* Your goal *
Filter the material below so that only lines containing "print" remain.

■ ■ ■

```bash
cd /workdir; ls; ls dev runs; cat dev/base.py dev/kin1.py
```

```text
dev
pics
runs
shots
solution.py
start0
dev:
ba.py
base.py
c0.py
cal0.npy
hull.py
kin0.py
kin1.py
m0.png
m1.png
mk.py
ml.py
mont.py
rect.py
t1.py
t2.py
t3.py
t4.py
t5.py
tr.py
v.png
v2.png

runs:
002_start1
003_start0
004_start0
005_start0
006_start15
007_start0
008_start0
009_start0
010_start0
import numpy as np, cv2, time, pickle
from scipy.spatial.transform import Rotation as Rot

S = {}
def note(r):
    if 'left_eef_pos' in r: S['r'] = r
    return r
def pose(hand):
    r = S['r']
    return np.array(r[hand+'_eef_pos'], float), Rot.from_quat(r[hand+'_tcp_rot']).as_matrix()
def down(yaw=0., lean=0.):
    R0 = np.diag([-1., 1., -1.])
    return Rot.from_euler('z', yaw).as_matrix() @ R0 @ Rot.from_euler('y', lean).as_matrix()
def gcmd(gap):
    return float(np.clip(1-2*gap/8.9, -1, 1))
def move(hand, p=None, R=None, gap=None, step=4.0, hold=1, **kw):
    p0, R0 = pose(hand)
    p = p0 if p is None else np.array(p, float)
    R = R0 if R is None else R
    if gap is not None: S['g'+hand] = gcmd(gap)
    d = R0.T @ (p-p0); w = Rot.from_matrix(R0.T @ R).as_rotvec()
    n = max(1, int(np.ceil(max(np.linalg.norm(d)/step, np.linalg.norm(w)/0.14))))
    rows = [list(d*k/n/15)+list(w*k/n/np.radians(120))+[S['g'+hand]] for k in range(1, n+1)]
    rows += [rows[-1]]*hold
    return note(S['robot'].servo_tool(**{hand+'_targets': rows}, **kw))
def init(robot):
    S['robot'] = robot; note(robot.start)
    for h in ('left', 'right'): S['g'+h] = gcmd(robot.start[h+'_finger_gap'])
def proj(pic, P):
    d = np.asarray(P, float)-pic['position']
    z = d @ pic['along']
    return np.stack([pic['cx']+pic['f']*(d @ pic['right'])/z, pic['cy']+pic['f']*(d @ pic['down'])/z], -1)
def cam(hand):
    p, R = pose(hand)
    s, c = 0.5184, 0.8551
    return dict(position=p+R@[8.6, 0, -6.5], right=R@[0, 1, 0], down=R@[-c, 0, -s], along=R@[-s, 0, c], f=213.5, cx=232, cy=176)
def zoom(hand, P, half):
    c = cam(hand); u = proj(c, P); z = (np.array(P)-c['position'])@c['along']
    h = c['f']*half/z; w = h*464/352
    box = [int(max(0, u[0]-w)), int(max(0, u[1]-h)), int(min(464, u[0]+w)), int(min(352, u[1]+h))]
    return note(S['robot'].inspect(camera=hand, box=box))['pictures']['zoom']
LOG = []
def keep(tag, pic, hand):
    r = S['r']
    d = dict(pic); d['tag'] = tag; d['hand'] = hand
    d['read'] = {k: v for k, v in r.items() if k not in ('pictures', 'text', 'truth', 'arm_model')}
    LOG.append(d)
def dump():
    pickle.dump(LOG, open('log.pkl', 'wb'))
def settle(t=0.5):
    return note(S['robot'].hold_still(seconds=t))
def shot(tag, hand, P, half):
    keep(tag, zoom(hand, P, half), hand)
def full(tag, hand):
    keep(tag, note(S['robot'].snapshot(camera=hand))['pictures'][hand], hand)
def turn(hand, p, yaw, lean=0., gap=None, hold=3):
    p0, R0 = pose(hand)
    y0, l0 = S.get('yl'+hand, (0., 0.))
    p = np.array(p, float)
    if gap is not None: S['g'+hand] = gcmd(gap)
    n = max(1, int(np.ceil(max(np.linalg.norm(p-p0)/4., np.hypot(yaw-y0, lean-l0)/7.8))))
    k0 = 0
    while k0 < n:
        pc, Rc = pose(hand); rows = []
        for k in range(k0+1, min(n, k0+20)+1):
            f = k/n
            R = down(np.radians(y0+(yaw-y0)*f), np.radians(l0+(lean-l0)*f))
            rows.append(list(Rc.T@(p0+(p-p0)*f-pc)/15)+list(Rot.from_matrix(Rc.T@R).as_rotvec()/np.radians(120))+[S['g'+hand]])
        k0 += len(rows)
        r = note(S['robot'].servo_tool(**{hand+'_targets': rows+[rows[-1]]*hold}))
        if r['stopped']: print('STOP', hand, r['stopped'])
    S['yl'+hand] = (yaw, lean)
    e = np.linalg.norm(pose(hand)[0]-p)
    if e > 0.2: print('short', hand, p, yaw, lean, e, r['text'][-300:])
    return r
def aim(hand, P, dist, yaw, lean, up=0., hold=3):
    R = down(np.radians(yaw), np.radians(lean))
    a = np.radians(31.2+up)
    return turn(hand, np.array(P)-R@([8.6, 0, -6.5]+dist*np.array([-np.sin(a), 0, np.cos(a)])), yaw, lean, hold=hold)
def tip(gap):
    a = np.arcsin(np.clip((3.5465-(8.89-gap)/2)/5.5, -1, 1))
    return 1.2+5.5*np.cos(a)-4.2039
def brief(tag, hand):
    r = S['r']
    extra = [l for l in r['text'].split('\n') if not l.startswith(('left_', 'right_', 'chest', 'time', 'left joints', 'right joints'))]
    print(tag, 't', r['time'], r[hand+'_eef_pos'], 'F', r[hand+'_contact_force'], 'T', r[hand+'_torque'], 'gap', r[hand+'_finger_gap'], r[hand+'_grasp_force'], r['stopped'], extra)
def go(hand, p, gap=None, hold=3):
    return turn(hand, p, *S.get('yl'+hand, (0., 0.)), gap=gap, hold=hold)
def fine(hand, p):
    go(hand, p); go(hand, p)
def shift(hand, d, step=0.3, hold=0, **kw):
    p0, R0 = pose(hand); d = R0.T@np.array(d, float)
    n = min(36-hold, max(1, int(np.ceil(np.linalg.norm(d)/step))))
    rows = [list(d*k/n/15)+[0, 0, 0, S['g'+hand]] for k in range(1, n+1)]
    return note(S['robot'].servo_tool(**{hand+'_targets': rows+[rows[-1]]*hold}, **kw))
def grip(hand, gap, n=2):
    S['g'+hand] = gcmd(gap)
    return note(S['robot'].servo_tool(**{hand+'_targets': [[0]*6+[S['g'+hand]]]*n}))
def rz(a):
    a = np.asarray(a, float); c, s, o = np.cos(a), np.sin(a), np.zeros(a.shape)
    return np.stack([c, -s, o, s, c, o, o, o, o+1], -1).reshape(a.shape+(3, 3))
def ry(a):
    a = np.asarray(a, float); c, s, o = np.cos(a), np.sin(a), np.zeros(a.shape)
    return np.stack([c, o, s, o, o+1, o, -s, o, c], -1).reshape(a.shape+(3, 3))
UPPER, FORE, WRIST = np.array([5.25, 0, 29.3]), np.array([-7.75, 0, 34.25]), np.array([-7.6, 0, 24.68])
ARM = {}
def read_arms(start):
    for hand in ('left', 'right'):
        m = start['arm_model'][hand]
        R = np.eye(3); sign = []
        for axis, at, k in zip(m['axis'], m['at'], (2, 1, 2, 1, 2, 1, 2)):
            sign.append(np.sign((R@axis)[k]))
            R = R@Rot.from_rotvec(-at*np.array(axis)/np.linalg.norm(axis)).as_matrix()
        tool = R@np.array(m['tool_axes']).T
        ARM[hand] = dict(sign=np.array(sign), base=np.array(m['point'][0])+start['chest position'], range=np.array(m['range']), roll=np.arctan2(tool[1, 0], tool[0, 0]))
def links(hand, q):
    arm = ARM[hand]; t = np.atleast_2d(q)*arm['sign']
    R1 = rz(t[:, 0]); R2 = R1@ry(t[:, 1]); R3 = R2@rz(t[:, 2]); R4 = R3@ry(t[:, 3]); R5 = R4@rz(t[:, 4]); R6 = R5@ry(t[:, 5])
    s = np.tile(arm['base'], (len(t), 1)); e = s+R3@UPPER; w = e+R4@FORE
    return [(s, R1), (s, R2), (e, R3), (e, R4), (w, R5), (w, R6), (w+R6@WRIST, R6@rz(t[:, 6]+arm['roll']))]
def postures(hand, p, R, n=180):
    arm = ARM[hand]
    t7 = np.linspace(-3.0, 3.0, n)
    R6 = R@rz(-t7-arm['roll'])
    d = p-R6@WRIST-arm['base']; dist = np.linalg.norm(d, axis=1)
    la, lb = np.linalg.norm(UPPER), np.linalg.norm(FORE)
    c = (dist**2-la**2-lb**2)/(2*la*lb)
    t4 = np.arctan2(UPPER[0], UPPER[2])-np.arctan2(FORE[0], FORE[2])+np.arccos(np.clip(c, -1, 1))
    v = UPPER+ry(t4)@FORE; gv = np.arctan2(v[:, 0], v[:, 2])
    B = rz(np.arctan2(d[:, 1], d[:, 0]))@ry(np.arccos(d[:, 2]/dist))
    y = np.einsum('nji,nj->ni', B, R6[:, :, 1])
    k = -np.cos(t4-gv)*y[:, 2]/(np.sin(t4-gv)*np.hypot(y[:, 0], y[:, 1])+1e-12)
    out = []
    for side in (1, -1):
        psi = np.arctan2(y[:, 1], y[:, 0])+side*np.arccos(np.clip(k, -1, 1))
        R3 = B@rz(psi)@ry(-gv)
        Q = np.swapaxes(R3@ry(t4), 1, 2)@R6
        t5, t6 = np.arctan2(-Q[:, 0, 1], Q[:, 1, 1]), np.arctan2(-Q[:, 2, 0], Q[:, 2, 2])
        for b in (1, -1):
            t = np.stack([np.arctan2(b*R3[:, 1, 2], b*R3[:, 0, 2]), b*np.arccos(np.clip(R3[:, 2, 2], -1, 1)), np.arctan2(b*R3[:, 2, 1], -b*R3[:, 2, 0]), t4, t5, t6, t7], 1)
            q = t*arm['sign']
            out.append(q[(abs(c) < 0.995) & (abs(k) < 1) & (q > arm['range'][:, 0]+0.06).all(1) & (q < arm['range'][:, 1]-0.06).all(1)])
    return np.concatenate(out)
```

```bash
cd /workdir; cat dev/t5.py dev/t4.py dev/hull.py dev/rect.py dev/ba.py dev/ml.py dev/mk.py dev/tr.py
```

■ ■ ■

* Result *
        if r['stopped']: print('STOP', hand, r['stopped'])
    if e > 0.2: print('short', hand, p, yaw, lean, e, r['text'][-300:])
    print(tag, 't', r['time'], r[hand+'_eef_pos'], 'F', r[hand+'_contact_force'], 'T', r[hand+'_torque'], 'gap', r[hand+'_finger_gap'], r[hand+'_grasp_force'], r['stopped'], extra)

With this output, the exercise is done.